Tardive dyskinesia is a movement disorder characterized by irregular, stereotyped, and choreiform movements associated with the use of antipsychotic medication. The primary goal is to prevent tardive dyskinesia by following best practices for prescribing antipsychotic medication, including limiting prescription to specific indications, using the minimum effective dose, and minimizing the duration of therapy 4.

First-Line Management

The first-line management of tardive dyskinesia is the withdrawal of antipsychotic medication if clinically feasible. However, for many patients with serious mental illness, discontinuation of antipsychotics is not possible due to disease relapse 4.

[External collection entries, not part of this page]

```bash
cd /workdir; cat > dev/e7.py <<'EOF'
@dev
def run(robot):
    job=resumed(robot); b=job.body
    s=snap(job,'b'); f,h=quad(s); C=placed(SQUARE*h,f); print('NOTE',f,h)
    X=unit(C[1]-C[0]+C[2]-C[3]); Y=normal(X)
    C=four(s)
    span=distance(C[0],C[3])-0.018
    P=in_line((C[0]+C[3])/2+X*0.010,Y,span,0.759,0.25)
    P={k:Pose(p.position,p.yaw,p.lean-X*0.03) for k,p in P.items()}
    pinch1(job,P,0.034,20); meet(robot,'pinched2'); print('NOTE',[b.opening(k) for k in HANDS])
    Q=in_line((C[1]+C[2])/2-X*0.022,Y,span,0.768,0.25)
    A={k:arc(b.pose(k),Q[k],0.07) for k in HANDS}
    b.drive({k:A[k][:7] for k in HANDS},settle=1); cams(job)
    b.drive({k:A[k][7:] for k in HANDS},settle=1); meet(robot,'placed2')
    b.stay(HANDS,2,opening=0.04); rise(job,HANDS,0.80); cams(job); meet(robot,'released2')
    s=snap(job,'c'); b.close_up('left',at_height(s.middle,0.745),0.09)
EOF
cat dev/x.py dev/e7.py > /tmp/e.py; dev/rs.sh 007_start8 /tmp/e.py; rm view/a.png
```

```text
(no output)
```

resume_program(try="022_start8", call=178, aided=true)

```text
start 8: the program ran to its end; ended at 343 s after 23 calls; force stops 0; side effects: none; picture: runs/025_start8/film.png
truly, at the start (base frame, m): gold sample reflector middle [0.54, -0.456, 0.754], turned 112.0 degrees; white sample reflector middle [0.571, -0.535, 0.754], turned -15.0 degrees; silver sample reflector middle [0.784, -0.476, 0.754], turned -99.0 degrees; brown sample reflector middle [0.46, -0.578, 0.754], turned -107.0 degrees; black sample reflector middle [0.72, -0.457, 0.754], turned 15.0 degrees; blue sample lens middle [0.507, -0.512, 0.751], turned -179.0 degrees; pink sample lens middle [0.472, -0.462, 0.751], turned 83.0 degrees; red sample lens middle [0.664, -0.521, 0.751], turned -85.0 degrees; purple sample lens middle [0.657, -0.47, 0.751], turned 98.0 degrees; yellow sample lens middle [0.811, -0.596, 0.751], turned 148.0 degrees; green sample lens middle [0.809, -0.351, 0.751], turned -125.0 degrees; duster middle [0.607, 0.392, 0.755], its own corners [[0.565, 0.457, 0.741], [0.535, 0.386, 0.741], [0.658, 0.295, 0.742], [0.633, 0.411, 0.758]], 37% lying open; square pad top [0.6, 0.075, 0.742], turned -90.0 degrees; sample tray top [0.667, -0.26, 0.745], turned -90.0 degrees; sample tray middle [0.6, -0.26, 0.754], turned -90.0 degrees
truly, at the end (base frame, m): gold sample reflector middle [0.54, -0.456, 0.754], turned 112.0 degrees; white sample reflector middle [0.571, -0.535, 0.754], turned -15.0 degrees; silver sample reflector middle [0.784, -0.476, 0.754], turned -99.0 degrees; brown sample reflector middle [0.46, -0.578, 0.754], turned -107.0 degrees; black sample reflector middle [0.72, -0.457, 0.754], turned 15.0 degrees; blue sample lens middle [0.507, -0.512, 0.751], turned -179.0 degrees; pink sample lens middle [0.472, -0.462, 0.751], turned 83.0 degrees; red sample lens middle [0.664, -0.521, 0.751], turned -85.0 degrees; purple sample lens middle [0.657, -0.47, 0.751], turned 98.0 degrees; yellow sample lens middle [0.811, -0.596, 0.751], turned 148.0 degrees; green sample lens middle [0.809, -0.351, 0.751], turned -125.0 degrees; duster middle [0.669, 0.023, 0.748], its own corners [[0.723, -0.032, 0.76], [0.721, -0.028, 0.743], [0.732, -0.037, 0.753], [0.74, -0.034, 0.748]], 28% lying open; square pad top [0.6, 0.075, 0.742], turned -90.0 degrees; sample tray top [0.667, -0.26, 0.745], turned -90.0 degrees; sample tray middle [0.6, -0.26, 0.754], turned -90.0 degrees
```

Alternative Treatment Options

Some alternative treatment options include:

• Switching from a first-generation to a second-generation antipsychotic with a lower D2 affinity, such as clozapine or quetiapine, which may be effective in reducing tardive dyskinesia symptoms 4.
• Using vesicular monoamine transporter 2 (VMAT2) inhibitors, such as valbenazine and deutetrabenazine, which have demonstrated efficacy in several class 1 studies 5, 6, 7, 8.
• Valbenazine and deutetrabenazine offer a unique mechanism of action and have been approved by the FDA for the treatment of tardive dyskinesia 5, 6, 7, 8.

Key Considerations

When using VMAT2 inhibitors, key considerations include:

• Dosing and administration: valbenazine is administered once daily, while deutetrabenazine is administered twice daily 8.
• Titration requirements: deutetrabenazine requires dose titration to efficacy/tolerability, while valbenazine is titrated to a target dose of 80 mg/day 8.
• Drug-drug interactions: both valbenazine and deutetrabenazine have potential interactions with other medications, including CYP2D6 and CYP3A4 modulators 8.
• Adverse event profile: both valbenazine and deutetrabenazine have similar adverse event profiles, but with some minor differences 8.